The basic idea of a motion graph is simple, but there are about a zillion variants.
The required reading is either our 2002 motion graphs paper or (recommended) the chapter on motion graphs in Lucas’ thesis, a skim through my bibliography of pre-2008 papers, and at least one additional paper. The thesis has the nice advantage that it was written a year or two later, so we could compare with other methods better and improve some of the details. There is a Moodle question to answer.
- Automated Methods for Data-Driven Synthesis of Realistic and Controllable Human Motion. Lucas Kovar. PhD thesis from Department of Computer Sciences, University of Wisconsin – Madison – 2004
The idea of concatenative synthesis (of which motion graphs are one of the simplest forms) has been around for a while. In 2002, there was an explosion of interest and several groups published papers where the graphs were built automatically. I think our paper had the easiest to understand explanation, and each of the papers were subtly different. Over time, the differences between the methods proved to be less important than their similarities (so, it’s not really worth spending time on them).
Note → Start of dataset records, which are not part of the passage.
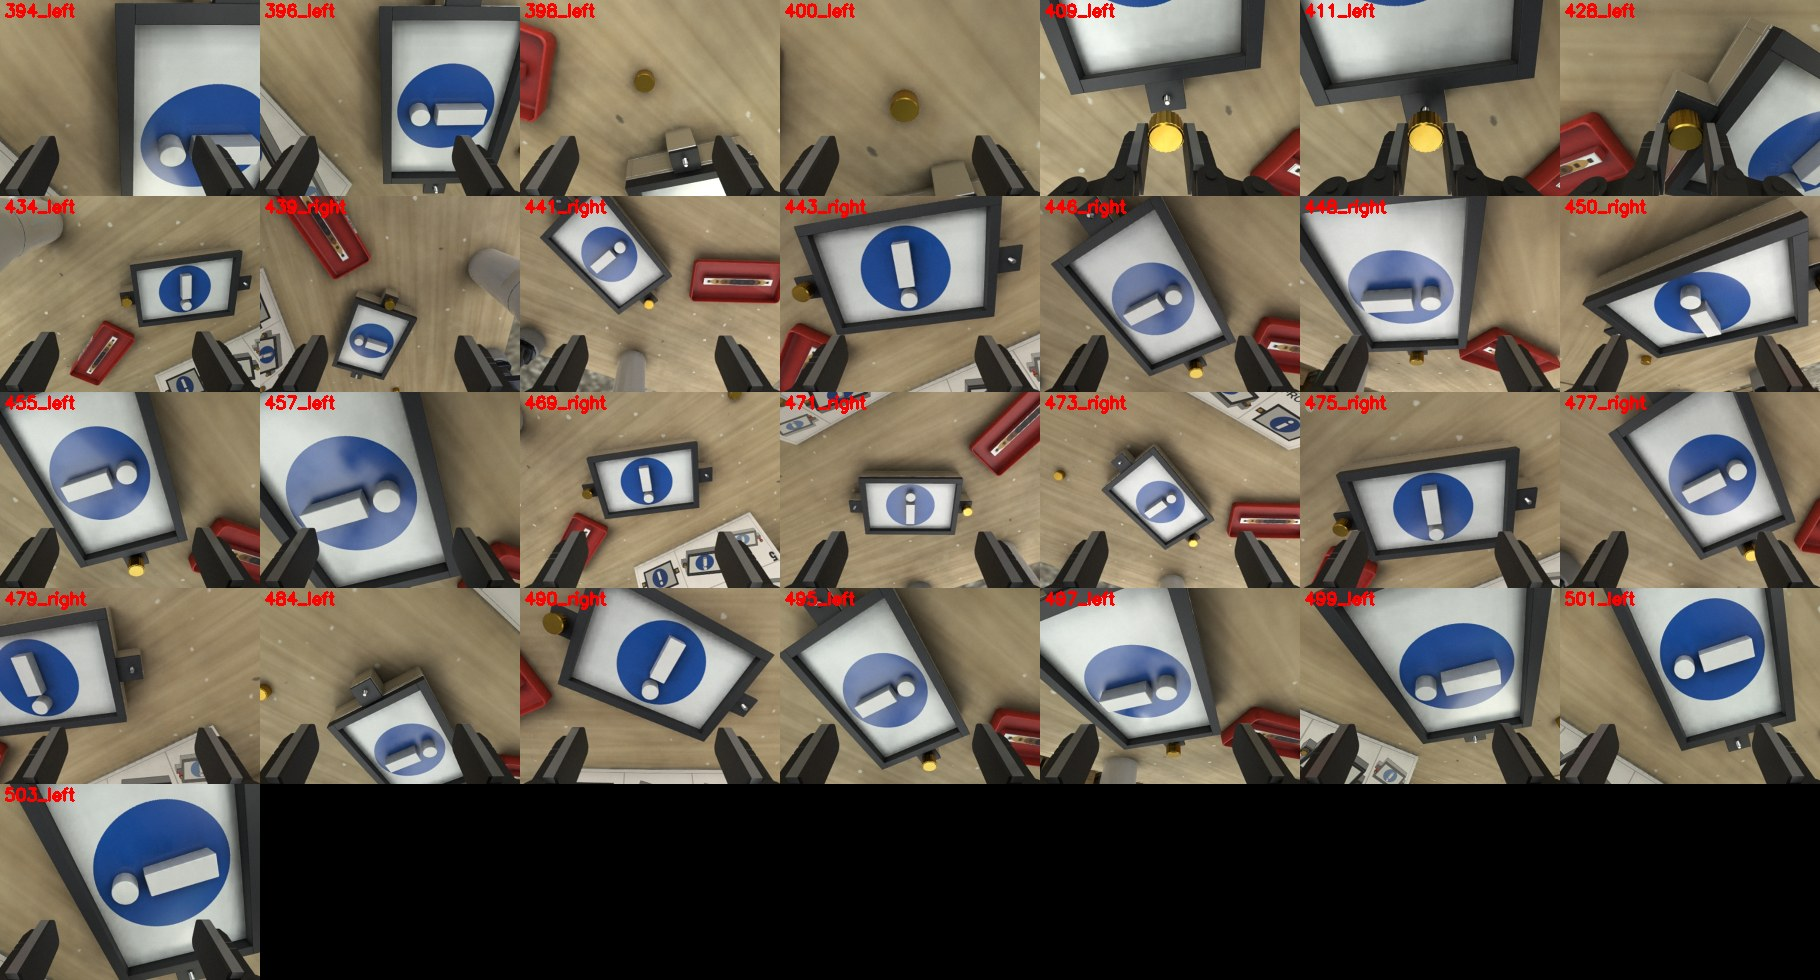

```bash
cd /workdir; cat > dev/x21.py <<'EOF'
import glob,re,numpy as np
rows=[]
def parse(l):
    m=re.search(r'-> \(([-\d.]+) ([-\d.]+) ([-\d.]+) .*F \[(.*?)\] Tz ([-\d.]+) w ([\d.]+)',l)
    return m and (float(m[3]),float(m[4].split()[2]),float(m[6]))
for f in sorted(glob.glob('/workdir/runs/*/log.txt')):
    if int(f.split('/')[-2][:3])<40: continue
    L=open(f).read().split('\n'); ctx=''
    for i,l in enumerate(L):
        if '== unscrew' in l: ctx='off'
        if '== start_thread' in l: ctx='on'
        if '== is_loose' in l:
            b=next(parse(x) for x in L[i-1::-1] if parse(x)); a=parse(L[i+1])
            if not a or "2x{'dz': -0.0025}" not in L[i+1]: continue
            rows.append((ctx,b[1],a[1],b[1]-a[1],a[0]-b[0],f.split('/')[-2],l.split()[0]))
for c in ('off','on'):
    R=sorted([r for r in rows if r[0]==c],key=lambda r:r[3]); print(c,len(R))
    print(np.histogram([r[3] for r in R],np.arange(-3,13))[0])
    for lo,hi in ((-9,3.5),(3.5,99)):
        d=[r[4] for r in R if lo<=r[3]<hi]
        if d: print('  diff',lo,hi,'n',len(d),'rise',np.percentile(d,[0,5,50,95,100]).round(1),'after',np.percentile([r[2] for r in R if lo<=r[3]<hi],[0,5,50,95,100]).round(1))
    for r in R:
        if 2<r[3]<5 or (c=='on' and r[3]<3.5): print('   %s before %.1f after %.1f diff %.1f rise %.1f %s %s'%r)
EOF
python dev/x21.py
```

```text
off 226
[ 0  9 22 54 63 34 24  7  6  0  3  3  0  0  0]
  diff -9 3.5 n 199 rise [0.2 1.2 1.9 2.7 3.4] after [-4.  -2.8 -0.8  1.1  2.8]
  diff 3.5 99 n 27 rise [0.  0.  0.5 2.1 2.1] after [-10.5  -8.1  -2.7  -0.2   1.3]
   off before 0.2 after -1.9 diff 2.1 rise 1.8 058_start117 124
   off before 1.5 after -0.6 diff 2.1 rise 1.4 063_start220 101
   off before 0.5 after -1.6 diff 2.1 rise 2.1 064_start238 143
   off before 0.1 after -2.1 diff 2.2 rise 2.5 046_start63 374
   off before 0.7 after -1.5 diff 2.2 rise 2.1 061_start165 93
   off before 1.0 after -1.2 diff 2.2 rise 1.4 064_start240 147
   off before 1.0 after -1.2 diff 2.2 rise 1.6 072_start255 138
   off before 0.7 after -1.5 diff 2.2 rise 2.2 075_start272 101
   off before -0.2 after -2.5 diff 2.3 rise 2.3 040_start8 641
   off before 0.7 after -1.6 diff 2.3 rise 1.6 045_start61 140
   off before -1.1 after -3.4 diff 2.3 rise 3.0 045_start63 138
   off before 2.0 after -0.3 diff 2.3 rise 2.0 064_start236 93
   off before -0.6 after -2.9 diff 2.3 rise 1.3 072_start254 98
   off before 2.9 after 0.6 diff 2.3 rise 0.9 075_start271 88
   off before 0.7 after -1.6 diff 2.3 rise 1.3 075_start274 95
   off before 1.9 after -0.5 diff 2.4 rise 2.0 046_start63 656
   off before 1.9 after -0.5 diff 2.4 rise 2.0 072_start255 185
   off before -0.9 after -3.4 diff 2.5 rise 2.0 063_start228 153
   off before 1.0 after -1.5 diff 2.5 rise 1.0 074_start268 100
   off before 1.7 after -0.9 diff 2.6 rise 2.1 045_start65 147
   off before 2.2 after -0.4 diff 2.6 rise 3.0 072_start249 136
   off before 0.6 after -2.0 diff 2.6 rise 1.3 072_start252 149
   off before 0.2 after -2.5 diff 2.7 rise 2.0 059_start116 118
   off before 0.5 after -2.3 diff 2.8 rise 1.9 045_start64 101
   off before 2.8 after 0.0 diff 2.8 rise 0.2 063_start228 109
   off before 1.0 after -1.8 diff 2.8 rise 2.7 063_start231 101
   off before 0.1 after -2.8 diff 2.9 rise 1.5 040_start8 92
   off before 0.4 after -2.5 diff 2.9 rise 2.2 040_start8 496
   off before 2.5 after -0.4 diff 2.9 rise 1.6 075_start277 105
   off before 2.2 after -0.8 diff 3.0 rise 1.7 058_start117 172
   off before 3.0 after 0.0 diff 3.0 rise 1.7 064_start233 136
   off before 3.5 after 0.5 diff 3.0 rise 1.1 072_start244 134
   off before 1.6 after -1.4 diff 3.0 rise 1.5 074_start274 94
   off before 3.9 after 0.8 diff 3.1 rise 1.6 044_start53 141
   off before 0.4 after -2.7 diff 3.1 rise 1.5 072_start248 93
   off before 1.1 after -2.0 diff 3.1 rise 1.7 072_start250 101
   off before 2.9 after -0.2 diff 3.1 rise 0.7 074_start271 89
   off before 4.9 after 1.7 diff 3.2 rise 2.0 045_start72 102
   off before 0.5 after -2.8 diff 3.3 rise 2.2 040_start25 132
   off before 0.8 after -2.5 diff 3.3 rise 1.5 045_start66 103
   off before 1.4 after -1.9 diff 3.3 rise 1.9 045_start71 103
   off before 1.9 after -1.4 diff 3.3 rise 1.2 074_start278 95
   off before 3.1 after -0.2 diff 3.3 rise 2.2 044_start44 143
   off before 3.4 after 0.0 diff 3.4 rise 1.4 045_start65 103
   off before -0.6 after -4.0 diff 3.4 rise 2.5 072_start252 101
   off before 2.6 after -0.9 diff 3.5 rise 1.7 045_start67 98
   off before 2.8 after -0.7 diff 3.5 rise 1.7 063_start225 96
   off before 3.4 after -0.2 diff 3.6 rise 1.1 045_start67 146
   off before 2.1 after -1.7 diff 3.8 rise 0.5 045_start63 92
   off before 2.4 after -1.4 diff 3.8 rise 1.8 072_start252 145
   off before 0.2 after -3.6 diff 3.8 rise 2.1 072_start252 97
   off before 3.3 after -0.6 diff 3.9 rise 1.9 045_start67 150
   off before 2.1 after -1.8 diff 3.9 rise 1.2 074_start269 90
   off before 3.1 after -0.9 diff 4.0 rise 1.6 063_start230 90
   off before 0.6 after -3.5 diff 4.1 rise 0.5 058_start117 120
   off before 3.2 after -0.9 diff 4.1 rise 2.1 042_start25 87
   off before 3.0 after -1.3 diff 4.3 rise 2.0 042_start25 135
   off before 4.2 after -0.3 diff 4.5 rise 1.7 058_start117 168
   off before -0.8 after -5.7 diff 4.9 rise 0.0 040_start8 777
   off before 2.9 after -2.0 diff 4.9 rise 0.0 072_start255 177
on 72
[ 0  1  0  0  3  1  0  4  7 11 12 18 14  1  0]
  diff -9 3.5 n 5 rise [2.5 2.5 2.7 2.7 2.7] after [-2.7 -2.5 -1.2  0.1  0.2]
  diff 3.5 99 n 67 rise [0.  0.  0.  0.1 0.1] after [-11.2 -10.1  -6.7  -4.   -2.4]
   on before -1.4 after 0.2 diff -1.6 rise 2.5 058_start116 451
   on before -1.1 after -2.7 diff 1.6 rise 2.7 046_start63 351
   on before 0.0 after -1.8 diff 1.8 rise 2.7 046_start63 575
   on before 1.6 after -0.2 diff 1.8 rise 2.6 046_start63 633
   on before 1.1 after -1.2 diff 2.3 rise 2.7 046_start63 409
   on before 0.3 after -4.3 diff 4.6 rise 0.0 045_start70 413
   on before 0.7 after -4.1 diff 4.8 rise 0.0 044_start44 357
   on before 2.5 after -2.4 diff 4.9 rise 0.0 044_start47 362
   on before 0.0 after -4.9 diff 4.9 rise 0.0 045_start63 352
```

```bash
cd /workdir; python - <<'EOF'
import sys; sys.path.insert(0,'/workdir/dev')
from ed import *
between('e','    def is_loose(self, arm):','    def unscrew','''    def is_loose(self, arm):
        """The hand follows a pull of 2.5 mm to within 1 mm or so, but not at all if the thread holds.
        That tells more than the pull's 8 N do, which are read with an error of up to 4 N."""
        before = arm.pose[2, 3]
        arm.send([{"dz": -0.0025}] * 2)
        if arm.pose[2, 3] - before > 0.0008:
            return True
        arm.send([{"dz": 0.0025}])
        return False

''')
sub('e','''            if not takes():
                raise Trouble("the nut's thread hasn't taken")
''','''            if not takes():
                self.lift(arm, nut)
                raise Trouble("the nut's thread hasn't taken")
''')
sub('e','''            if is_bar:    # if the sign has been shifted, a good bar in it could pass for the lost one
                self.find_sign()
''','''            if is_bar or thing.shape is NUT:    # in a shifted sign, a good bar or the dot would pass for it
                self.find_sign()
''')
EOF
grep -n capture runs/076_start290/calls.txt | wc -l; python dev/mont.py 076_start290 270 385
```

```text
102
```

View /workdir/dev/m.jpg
If you read Lucas’ thesis, he does a bit of a comparison.
- Motion Graphs. Lucas Kovar, Michael Gleicher, Frédéric Pighin. ACM Transcations on Graphics, Volume 21, Number 3, page 473–482 – jul 2002.
- Interactive Contol of Avatars Animated With Human Motion Data by Jehee Lee et al. SIGGRAPH 2002
- Interactive Motion Generation From Examples Okan Arkan and David Forsyth, SIGGRAPH 2002
After these, there was an explosion of motion graph papers. And it turns out, there were earlier papers we weren’t aware of. I made an annotated bibliography of many of the early papers. MotionGraphBib2008
You should pick at least one paper from there to read. However, I strongly recommend:
- Snap-Together Motion: Assembling Run-Time Animation. Michael Gleicher, Hyun Joon Shin, Lucas Kovar, Andrew Jepsen. ACM Transcations on Graphics, Volume 22, Number 3, page 702–702 – jul 2003
Because it highlights some of the issues in the early motion graphs work, and has simple enough techniques that you could try to do them for a project. And, these methods are a lot more practical than some of the fancier newer stuff.
We’ll look at the fancier newer stuff later in the class.